At Mortgage123, we pride ourselves on our Mortgage Switcher service.



Credit Union Mortgages

Credit Union Mortgages: Where’s the Catch?

Category : Mortgage News

Credit Union mortgages have attracted media attention since October 2018 when the Central Bank commenced a public consultation for review of the Credit Union lending regulations. This is with a view of increasing the value of loans available to mortgage lending by credit unions. The proposed changes may increase credit unions capacity for home lending from €175m to €861m.

The Minister for Finance announced that ‘The Central Bank is currently in the process of reviewing the submissions received and expects to publish a feedback statement and draft regulations in the second half of 2019’.

At present, across the Republic of Ireland, more than 100 credit unions are offering mortgages to their members.

How does a credit union mortgage work?

The Irish League of Credit Unions (ILCU) coordinates a credit union mortgage ‘shared service’ so that participating credit unions can have the support and assurance they need to be successful in residential mortgage lending.

Each participating credit union sets its own mortgage interest rate at local level, and will also make the final lending/approval decision. The ILCU will coordinate and provide centralised, administrative support through the shared service, or Mortgage Hub.

Every credit union is owned by its members, the people who save with it and borrow from it. Mortgage provision by Credit Unions is regulated by the Central Bank of Ireland and the current lending limitations are that no more than 10% of the credit union loans can be for over 10 years, i.e. mortgage loans. Therefore, there are approximately 2,700 smaller mortgages available through credit unions in Ireland.

What are the interest rates in comparison to other lenders?

The Credit Unions offer mortgage variable rates from 4% per annum, with average rates around 4,5%. The credit unions have put forward a loan product CUhome at 4% per annum which is still well over the average mortgage rates in Ireland at the moment.

Therefore, the main benefit from a credit union mortgage may not be the lower interest rates. Banks offer rates from 2.7% and often longer terms to repay the mortgage. So, what are the potential advantages in seeking a mortgage from your credit union?

What are the benefits of Credit Union mortgages?

In some cases, a Credit Union can be a right fit for you. Some of the benefits include:

    • All lending decisions are at local level, not in some remote head office. Hence, Credit unions can be more approachable and flexible.
    • Credit unions excel in personal service and your application will be dealt with by your local credit union staff. They know you there.
    • Lower income applicants may have a better chance with their Credit Union as they may have an established borrowing and repayment record.

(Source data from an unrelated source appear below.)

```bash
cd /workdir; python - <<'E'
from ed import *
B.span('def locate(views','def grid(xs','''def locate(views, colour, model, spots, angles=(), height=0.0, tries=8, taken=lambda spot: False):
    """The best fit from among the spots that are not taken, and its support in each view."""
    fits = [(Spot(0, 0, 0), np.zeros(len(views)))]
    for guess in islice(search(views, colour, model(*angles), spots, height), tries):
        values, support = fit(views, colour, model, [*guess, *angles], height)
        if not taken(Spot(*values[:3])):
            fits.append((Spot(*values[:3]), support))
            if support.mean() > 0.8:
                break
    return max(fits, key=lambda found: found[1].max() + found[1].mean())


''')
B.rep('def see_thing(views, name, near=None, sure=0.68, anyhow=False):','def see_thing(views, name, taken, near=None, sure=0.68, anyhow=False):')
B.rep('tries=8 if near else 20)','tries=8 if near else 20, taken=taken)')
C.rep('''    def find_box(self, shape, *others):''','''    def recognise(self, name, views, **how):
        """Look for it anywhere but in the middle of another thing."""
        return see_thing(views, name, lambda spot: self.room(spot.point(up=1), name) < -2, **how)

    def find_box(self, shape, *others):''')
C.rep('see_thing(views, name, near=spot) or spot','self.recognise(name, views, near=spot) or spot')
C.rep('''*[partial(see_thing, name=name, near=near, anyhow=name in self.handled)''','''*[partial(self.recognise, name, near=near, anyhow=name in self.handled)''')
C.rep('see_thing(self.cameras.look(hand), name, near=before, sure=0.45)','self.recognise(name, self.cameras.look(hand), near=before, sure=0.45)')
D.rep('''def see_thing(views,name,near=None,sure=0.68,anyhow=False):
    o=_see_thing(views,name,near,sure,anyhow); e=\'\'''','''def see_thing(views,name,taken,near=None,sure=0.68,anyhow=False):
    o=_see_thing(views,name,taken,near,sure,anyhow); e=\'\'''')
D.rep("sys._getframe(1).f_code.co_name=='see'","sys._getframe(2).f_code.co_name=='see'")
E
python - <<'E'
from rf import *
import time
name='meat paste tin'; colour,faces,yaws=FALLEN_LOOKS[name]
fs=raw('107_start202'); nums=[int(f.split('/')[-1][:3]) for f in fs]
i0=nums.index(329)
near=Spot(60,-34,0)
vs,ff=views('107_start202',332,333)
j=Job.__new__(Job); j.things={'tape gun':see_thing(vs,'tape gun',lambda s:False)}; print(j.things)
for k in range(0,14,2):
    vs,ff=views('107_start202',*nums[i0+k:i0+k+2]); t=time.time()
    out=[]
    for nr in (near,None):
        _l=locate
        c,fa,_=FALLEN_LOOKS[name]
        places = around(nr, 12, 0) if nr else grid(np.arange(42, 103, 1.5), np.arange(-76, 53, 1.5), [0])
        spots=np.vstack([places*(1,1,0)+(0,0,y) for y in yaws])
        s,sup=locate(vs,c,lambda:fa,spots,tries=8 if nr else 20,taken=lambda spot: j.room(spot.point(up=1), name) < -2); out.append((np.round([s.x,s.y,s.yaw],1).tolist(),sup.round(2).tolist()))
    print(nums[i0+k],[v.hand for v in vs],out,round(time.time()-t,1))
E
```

What are the drawbacks of Credit Union mortgages?

Some of the drawbacks to consider before applying for a mortgage at your local credit union:

    • Credit Unions can lend only for residential purchases, so if you are looking to buy a second home or a buy-to-let property, they will not be an option for you.
    • You can only apply at a credit union you are a member in it.
    • There are limits to the amount you can borrow – up to €320,000 for Dublin, Cork, Kildare, Galway, Louth and Meath and €250,000 for everywhere else. With the house prices at the moment, this amount is very restrictive.
    • Credit unions are risk averse and will not lend easily if you do not have a good credit record. Credit Unions deal with arrears same as a bank, and you can lose your house if you do not keep up your repayments.

Can a mortgage broker deal with Credit Unions?

Credit Unions do not deal with mortgage brokers. You will need to apply with your credit union yourself. Therefore, this will be an additional application your application with a mortgage broker.

Credit unions may be able to lend higher amounts and better interest rates, but this may yet take some time. So, if it means that you have to rent for another two years in the hope that your local credit union will be able to arrange a mortgage for you, you might be at a loss already.

Is it worth waiting for Credit Union mortgage lending changes?

It is always better to live in the moment and don’t put off anything for another day. Credit Unions may be in a better position to lend, but there will be no news for another while.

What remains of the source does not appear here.